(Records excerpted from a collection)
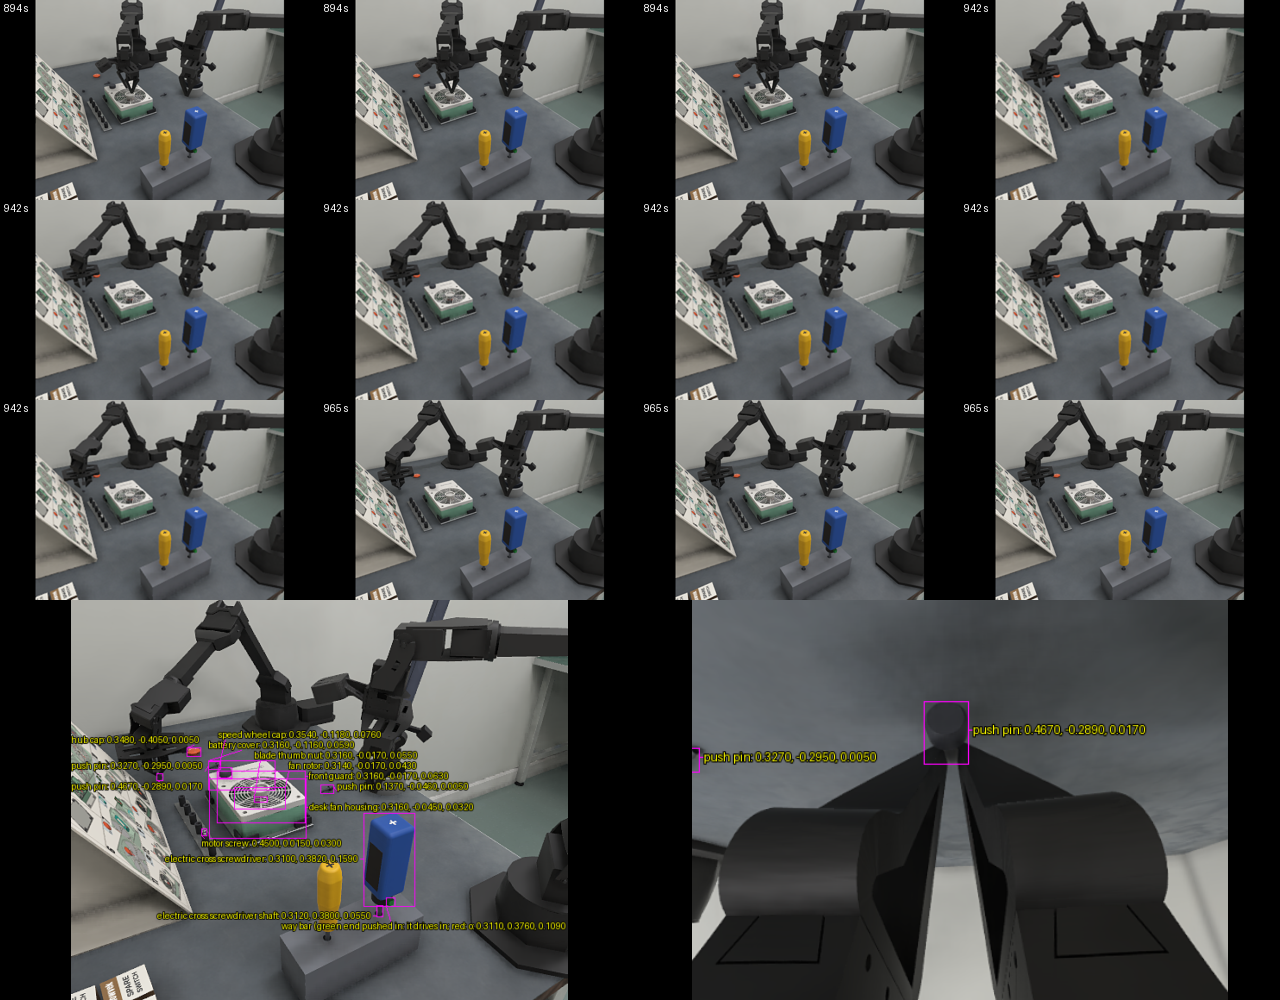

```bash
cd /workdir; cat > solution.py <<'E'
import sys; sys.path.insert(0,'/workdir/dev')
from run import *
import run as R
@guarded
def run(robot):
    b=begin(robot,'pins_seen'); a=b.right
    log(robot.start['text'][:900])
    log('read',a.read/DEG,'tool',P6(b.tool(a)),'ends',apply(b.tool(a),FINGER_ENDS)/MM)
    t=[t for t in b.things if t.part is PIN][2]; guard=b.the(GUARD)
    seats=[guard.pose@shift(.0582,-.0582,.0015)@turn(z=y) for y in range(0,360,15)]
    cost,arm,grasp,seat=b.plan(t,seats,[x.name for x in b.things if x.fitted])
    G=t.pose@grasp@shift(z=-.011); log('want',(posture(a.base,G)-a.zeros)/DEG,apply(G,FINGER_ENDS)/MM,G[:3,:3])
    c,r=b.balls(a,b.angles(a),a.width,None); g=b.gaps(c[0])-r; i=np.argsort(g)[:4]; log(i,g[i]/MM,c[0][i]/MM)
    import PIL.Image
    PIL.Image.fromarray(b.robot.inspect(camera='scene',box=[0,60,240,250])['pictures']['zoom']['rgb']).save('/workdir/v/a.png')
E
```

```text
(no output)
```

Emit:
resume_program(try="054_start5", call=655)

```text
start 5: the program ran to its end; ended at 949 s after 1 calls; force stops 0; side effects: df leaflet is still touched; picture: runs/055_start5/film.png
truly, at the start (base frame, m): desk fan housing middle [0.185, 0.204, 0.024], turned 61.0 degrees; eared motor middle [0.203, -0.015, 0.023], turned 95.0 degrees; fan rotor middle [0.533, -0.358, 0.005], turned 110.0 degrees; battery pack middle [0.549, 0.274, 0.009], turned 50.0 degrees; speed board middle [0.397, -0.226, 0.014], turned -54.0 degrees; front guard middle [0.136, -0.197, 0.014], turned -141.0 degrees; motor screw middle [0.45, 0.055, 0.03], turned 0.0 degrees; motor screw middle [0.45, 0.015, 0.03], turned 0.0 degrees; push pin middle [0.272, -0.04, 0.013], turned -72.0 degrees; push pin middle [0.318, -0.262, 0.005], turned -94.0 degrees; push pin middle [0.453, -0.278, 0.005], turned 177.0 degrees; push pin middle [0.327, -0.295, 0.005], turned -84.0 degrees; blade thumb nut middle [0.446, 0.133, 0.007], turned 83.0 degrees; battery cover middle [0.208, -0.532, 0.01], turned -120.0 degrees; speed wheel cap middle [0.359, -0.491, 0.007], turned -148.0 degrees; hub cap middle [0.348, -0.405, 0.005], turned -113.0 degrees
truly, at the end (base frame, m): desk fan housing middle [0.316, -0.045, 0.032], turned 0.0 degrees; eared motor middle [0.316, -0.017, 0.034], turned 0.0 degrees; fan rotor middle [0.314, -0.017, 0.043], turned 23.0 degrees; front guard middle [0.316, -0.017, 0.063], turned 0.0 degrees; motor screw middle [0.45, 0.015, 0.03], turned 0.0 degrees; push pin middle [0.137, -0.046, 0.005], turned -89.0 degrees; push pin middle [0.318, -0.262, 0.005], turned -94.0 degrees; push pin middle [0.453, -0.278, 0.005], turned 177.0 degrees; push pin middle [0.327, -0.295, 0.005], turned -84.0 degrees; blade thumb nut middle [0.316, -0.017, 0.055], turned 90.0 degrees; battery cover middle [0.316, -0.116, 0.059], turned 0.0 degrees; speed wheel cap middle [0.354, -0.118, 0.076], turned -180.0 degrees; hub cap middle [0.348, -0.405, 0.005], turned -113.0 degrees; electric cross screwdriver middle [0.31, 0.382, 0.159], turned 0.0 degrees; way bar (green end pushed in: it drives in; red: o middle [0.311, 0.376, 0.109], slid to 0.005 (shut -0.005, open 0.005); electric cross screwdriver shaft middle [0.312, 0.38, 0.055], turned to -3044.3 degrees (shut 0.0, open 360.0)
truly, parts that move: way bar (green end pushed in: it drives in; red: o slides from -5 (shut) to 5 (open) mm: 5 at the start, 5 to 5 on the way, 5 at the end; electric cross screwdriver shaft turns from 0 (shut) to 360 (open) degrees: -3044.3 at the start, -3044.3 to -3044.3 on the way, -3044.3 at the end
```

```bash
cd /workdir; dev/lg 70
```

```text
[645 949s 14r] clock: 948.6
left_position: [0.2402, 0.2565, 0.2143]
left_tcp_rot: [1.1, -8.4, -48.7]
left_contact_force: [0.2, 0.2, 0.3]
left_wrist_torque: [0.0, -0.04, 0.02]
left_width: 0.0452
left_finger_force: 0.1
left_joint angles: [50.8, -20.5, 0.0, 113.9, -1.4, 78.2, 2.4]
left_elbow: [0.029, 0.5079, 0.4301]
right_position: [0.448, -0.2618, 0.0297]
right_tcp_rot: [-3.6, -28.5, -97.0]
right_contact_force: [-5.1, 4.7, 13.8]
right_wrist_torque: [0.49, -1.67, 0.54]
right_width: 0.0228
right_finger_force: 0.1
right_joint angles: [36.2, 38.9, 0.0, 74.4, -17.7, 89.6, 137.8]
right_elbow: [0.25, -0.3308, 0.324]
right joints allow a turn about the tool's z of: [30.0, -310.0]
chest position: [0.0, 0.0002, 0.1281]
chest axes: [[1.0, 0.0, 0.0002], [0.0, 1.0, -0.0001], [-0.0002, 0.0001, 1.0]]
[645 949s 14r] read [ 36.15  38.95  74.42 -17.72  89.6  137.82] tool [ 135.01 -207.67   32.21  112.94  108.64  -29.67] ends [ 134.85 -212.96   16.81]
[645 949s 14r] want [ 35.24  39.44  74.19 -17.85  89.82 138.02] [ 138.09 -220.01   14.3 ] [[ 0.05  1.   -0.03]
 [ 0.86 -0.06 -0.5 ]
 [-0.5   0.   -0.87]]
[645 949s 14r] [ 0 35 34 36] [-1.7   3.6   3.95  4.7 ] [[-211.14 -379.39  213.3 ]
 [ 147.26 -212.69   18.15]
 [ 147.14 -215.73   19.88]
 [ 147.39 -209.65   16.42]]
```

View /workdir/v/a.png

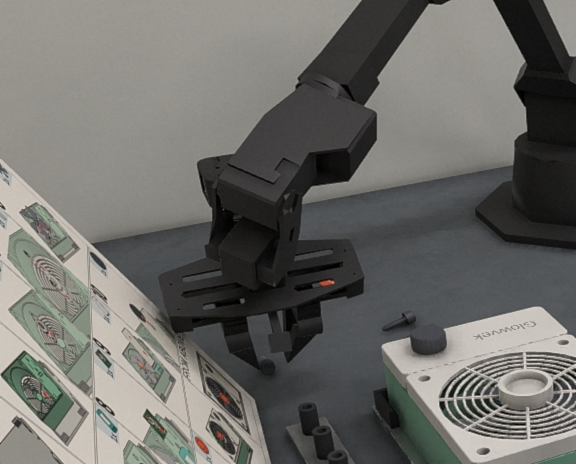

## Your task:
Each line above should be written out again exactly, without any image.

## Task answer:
```bash
cd /workdir; cat > solution.py <<'E'
import sys; sys.path.insert(0,'/workdir/dev')
from run import *
import run as R
@guarded
def run(robot):
    b=begin(robot,'pins_seen'); a=b.right
    log(robot.start['text'][:900])
    log('read',a.read/DEG,'tool',P6(b.tool(a)),'ends',apply(b.tool(a),FINGER_ENDS)/MM)
    t=[t for t in b.things if t.part is PIN][2]; guard=b.the(GUARD)
    seats=[guard.pose@shift(.0582,-.0582,.0015)@turn(z=y) for y in range(0,360,15)]
    cost,arm,grasp,seat=b.plan(t,seats,[x.name for x in b.things if x.fitted])
    G=t.pose@grasp@shift(z=-.011); log('want',(posture(a.base,G)-a.zeros)/DEG,apply(G,FINGER_ENDS)/MM,G[:3,:3])
    c,r=b.balls(a,b.angles(a),a.width,None); g=b.gaps(c[0])-r; i=np.argsort(g)[:4]; log(i,g[i]/MM,c[0][i]/MM)
    import PIL.Image
    PIL.Image.fromarray(b.robot.inspect(camera='scene',box=[0,60,240,250])['pictures']['zoom']['rgb']).save('/workdir/v/a.png')
E
```

```text
(no output)
```

Emit:
resume_program(try="054_start5", call=655)

```text
start 5: the program ran to its end; ended at 949 s after 1 calls; force stops 0; side effects: df leaflet is still touched; picture: runs/055_start5/film.png
truly, at the start (base frame, m): desk fan housing middle [0.185, 0.204, 0.024], turned 61.0 degrees; eared motor middle [0.203, -0.015, 0.023], turned 95.0 degrees; fan rotor middle [0.533, -0.358, 0.005], turned 110.0 degrees; battery pack middle [0.549, 0.274, 0.009], turned 50.0 degrees; speed board middle [0.397, -0.226, 0.014], turned -54.0 degrees; front guard middle [0.136, -0.197, 0.014], turned -141.0 degrees; motor screw middle [0.45, 0.055, 0.03], turned 0.0 degrees; motor screw middle [0.45, 0.015, 0.03], turned 0.0 degrees; push pin middle [0.272, -0.04, 0.013], turned -72.0 degrees; push pin middle [0.318, -0.262, 0.005], turned -94.0 degrees; push pin middle [0.453, -0.278, 0.005], turned 177.0 degrees; push pin middle [0.327, -0.295, 0.005], turned -84.0 degrees; blade thumb nut middle [0.446, 0.133, 0.007], turned 83.0 degrees; battery cover middle [0.208, -0.532, 0.01], turned -120.0 degrees; speed wheel cap middle [0.359, -0.491, 0.007], turned -148.0 degrees; hub cap middle [0.348, -0.405, 0.005], turned -113.0 degrees
truly, at the end (base frame, m): desk fan housing middle [0.316, -0.045, 0.032], turned 0.0 degrees; eared motor middle [0.316, -0.017, 0.034], turned 0.0 degrees; fan rotor middle [0.314, -0.017, 0.043], turned 23.0 degrees; front guard middle [0.316, -0.017, 0.063], turned 0.0 degrees; motor screw middle [0.45, 0.015, 0.03], turned 0.0 degrees; push pin middle [0.137, -0.046, 0.005], turned -89.0 degrees; push pin middle [0.318, -0.262, 0.005], turned -94.0 degrees; push pin middle [0.453, -0.278, 0.005], turned 177.0 degrees; push pin middle [0.327, -0.295, 0.005], turned -84.0 degrees; blade thumb nut middle [0.316, -0.017, 0.055], turned 90.0 degrees; battery cover middle [0.316, -0.116, 0.059], turned 0.0 degrees; speed wheel cap middle [0.354, -0.118, 0.076], turned -180.0 degrees; hub cap middle [0.348, -0.405, 0.005], turned -113.0 degrees; electric cross screwdriver middle [0.31, 0.382, 0.159], turned 0.0 degrees; way bar (green end pushed in: it drives in; red: o middle [0.311, 0.376, 0.109], slid to 0.005 (shut -0.005, open 0.005); electric cross screwdriver shaft middle [0.312, 0.38, 0.055], turned to -3044.3 degrees (shut 0.0, open 360.0)
truly, parts that move: way bar (green end pushed in: it drives in; red: o slides from -5 (shut) to 5 (open) mm: 5 at the start, 5 to 5 on the way, 5 at the end; electric cross screwdriver shaft turns from 0 (shut) to 360 (open) degrees: -3044.3 at the start, -3044.3 to -3044.3 on the way, -3044.3 at the end
```

```bash
cd /workdir; dev/lg 70
```

```text
[645 949s 14r] clock: 948.6
left_position: [0.2402, 0.2565, 0.2143]
left_tcp_rot: [1.1, -8.4, -48.7]
left_contact_force: [0.2, 0.2, 0.3]
left_wrist_torque: [0.0, -0.04, 0.02]
left_width: 0.0452
left_finger_force: 0.1
left_joint angles: [50.8, -20.5, 0.0, 113.9, -1.4, 78.2, 2.4]
left_elbow: [0.029, 0.5079, 0.4301]
right_position: [0.448, -0.2618, 0.0297]
right_tcp_rot: [-3.6, -28.5, -97.0]
right_contact_force: [-5.1, 4.7, 13.8]
right_wrist_torque: [0.49, -1.67, 0.54]
right_width: 0.0228
right_finger_force: 0.1
right_joint angles: [36.2, 38.9, 0.0, 74.4, -17.7, 89.6, 137.8]
right_elbow: [0.25, -0.3308, 0.324]
right joints allow a turn about the tool's z of: [30.0, -310.0]
chest position: [0.0, 0.0002, 0.1281]
chest axes: [[1.0, 0.0, 0.0002], [0.0, 1.0, -0.0001], [-0.0002, 0.0001, 1.0]]
[645 949s 14r] read [ 36.15  38.95  74.42 -17.72  89.6  137.82] tool [ 135.01 -207.67   32.21  112.94  108.64  -29.67] ends [ 134.85 -212.96   16.81]
[645 949s 14r] want [ 35.24  39.44  74.19 -17.85  89.82 138.02] [ 138.09 -220.01   14.3 ] [[ 0.05  1.   -0.03]
 [ 0.86 -0.06 -0.5 ]
 [-0.5   0.   -0.87]]
[645 949s 14r] [ 0 35 34 36] [-1.7   3.6   3.95  4.7 ] [[-211.14 -379.39  213.3 ]
 [ 147.26 -212.69   18.15]
 [ 147.14 -215.73   19.88]
 [ 147.39 -209.65   16.42]]
```

View /workdir/v/a.png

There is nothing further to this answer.